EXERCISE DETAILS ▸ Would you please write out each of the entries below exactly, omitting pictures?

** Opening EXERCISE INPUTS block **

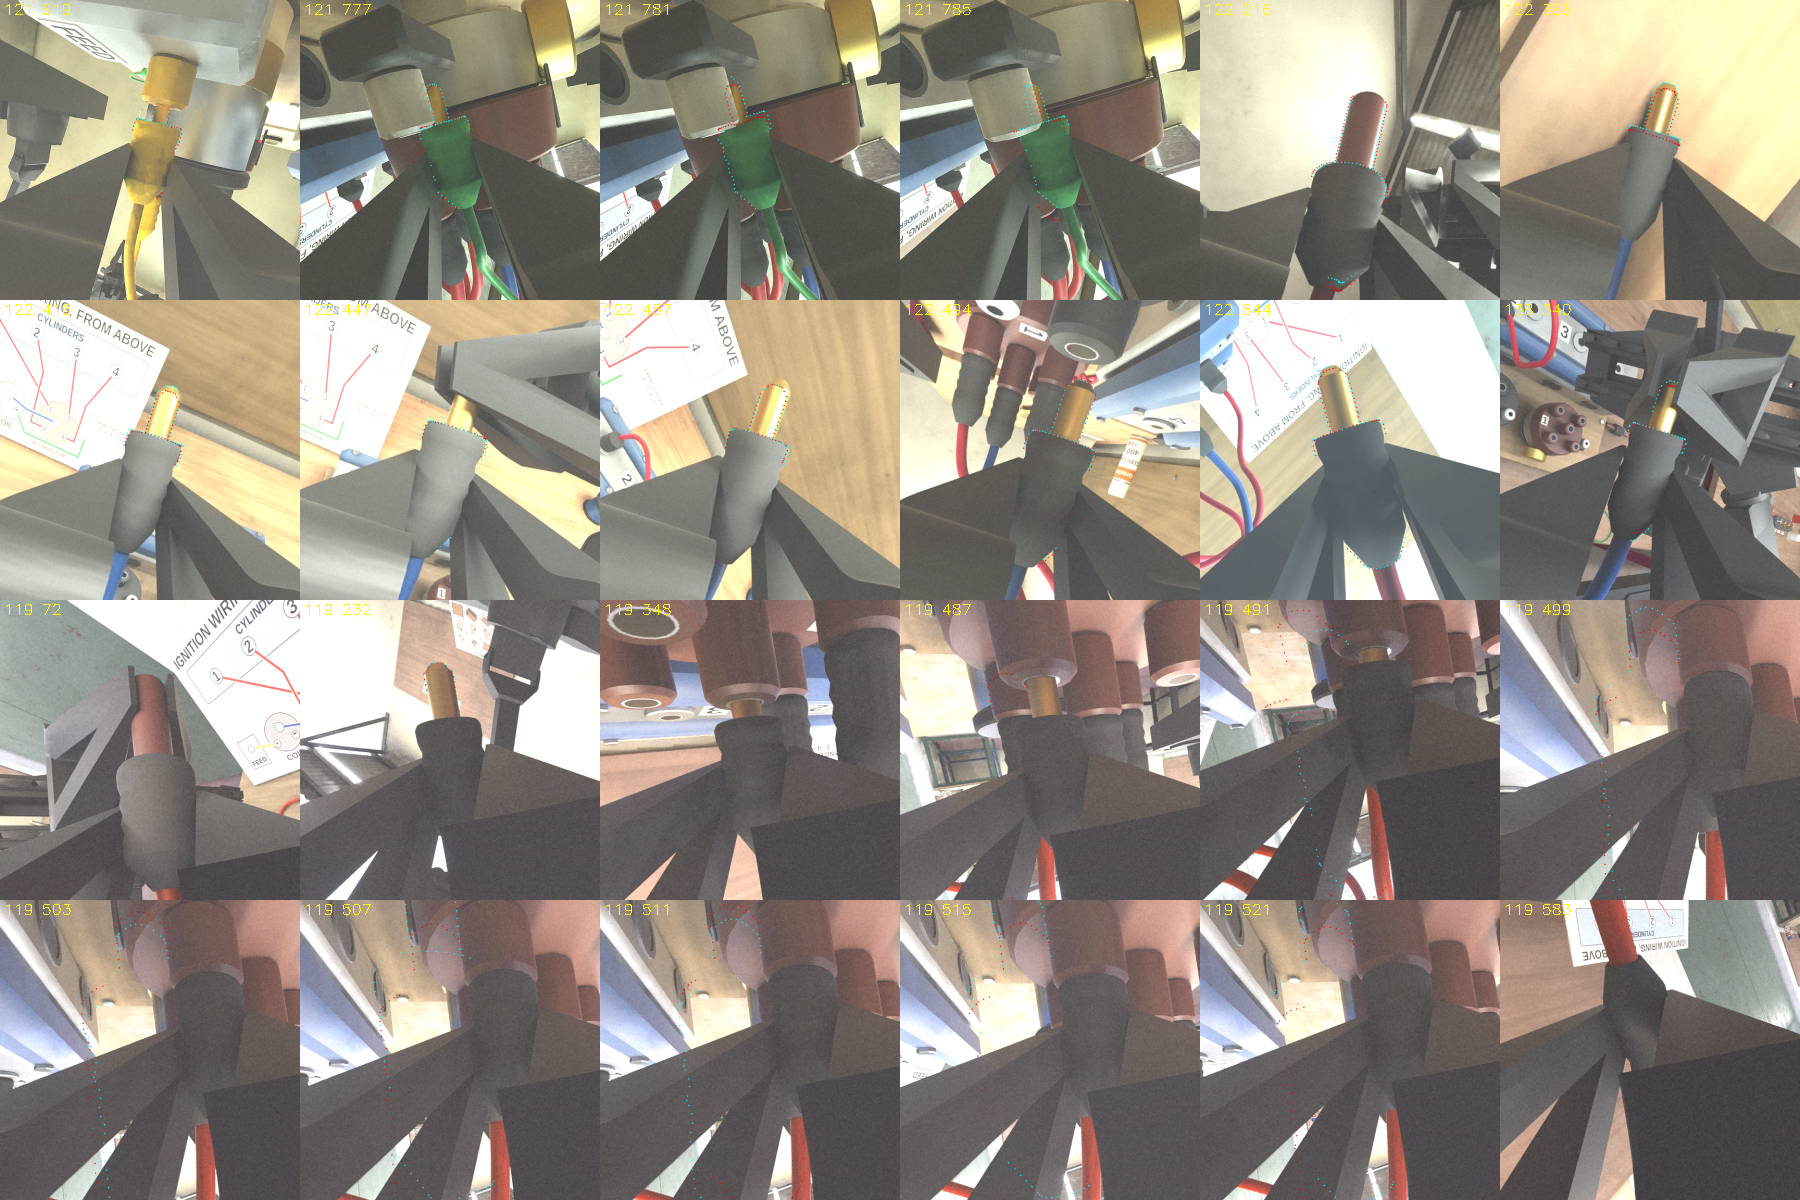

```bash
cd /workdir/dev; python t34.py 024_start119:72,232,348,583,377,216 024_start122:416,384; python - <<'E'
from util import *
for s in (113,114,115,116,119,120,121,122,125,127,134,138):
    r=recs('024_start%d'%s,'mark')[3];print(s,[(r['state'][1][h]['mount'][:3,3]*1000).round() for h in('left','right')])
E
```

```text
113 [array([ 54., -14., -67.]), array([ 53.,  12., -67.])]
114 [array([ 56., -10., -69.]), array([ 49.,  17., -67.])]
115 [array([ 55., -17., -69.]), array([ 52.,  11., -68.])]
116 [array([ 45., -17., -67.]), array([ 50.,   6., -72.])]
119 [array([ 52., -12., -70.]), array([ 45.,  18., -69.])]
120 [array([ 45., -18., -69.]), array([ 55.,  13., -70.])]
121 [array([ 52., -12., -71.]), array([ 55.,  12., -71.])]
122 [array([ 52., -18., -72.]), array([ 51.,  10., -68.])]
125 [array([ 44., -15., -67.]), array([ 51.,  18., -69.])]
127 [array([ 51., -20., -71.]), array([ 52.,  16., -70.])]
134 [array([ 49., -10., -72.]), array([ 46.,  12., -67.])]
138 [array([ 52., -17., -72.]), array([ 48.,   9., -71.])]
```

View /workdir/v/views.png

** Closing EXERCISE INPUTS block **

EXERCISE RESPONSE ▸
```bash
cd /workdir/dev; python t34.py 024_start119:72,232,348,583,377,216 024_start122:416,384; python - <<'E'
from util import *
for s in (113,114,115,116,119,120,121,122,125,127,134,138):
    r=recs('024_start%d'%s,'mark')[3];print(s,[(r['state'][1][h]['mount'][:3,3]*1000).round() for h in('left','right')])
E
```

```text
113 [array([ 54., -14., -67.]), array([ 53.,  12., -67.])]
114 [array([ 56., -10., -69.]), array([ 49.,  17., -67.])]
115 [array([ 55., -17., -69.]), array([ 52.,  11., -68.])]
116 [array([ 45., -17., -67.]), array([ 50.,   6., -72.])]
119 [array([ 52., -12., -70.]), array([ 45.,  18., -69.])]
120 [array([ 45., -18., -69.]), array([ 55.,  13., -70.])]
121 [array([ 52., -12., -71.]), array([ 55.,  12., -71.])]
122 [array([ 52., -18., -72.]), array([ 51.,  10., -68.])]
125 [array([ 44., -15., -67.]), array([ 51.,  18., -69.])]
127 [array([ 51., -20., -71.]), array([ 52.,  16., -70.])]
134 [array([ 49., -10., -72.]), array([ 46.,  12., -67.])]
138 [array([ 52., -17., -72.]), array([ 48.,   9., -71.])]
```

View /workdir/v/views.png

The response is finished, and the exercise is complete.